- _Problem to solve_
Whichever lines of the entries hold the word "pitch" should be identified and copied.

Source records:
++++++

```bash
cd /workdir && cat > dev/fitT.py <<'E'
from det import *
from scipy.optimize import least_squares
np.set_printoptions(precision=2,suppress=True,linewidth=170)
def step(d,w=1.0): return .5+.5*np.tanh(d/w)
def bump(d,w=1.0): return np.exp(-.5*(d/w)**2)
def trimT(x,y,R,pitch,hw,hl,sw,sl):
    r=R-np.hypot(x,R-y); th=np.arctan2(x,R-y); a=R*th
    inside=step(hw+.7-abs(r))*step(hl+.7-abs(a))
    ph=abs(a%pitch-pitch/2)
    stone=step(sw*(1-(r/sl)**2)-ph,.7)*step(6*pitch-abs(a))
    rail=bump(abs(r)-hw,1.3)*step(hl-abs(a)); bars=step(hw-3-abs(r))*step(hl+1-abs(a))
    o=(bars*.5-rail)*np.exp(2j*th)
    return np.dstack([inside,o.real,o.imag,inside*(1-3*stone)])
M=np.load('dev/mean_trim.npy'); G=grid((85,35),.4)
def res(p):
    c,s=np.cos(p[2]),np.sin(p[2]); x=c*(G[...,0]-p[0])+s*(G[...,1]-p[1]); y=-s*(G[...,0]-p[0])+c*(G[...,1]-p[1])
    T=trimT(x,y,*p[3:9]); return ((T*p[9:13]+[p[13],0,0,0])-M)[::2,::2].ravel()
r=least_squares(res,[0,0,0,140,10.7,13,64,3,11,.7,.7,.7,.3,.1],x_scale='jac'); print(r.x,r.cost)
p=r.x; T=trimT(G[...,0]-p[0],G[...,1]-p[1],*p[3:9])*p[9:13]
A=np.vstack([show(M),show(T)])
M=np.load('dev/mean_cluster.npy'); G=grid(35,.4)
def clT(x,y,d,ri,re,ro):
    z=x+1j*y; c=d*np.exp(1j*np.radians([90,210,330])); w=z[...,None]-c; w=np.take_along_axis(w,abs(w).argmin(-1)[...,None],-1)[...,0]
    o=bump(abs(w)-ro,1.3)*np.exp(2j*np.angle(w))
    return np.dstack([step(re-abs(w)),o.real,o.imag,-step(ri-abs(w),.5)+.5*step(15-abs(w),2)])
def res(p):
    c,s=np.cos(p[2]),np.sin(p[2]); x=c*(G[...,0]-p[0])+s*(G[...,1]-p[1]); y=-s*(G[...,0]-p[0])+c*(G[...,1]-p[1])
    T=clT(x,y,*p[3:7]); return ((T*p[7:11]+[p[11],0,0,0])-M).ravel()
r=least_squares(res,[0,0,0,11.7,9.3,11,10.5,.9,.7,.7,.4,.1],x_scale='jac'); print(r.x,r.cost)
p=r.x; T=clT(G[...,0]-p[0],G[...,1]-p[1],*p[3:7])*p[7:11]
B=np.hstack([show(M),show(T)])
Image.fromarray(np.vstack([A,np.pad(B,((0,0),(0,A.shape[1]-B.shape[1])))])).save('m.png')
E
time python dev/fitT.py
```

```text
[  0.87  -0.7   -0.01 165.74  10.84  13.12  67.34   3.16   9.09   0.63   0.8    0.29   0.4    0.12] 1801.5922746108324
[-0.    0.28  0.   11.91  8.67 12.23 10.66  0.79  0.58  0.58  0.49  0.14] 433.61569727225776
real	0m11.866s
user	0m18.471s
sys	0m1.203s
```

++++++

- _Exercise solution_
def trimT(x,y,R,pitch,hw,hl,sw,sl):
    ph=abs(a%pitch-pitch/2)
    stone=step(sw*(1-(r/sl)**2)-ph,.7)*step(6*pitch-abs(a))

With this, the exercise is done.